The woman, when we told her, asked to see it herself. When we showed her she vomited so immediately into a wastebasket, and with such an exact calculation of distances and height, that I could only conclude she’d noticed the receptacle along the wall when she’d first arrived. Then, wiping her mouth on the back of her hand, she asked if there was any way she could take the body home with her. Was there any way at all to preserve it.
This is likely the closest I’ll come to giving birth to something, she told us, bending so her face was only inches from the opened lump. She said, quietly: It did come from me. It should be mine to keep.

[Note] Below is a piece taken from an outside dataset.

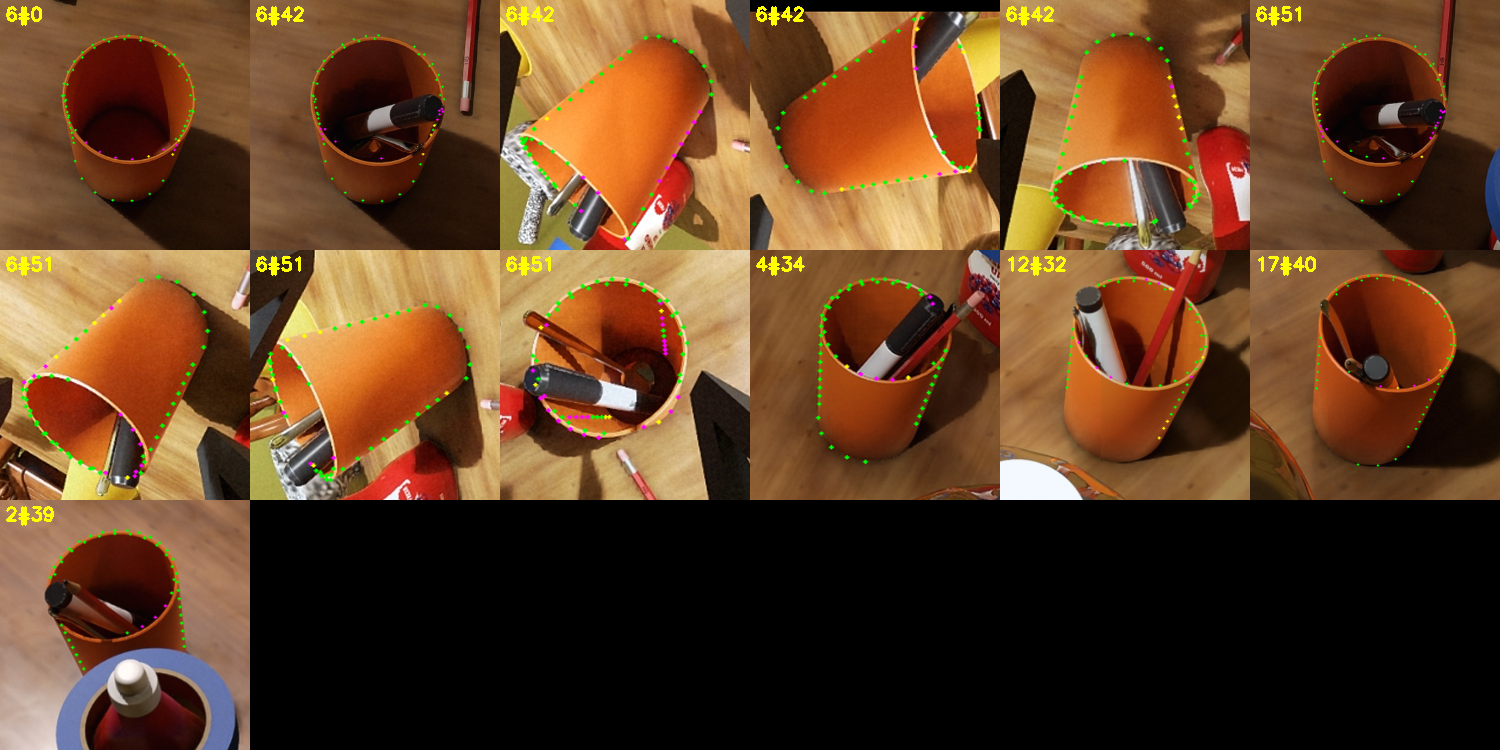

I remember leaving the lab, walking the quiet hall, catching glimpses of a day alive beyond the windows. The sky was dark blue. The hillside nearby had grown its grass green and long by then, stalks curling in wind gusts. At one of the windows I stopped to look out: stuck to the glass, irritating my sight, was a round, black beetle. It was then I recalled a mole on the young woman’s hip. I’d brushed against the growth with the edge of my hand, my pinky finger, able to feel it just barely through my glove’s skin as we began. This happened before the first incision. I brushed against it a second time only after the young woman had received a last black stitch. The skin around the mole had been goose pimpled throughout the entirety of the procedure, and by the time we finished the dark spot reached taller than I’d remembered, wider than a quarter dollar, and stiff. I wanted to peel it up with a fingernail like some anise flavored candy, dropped from spoon to sheet to cool. Put the treasure in my mouth, melt it, its sweet trickle slow and dark and down my throat.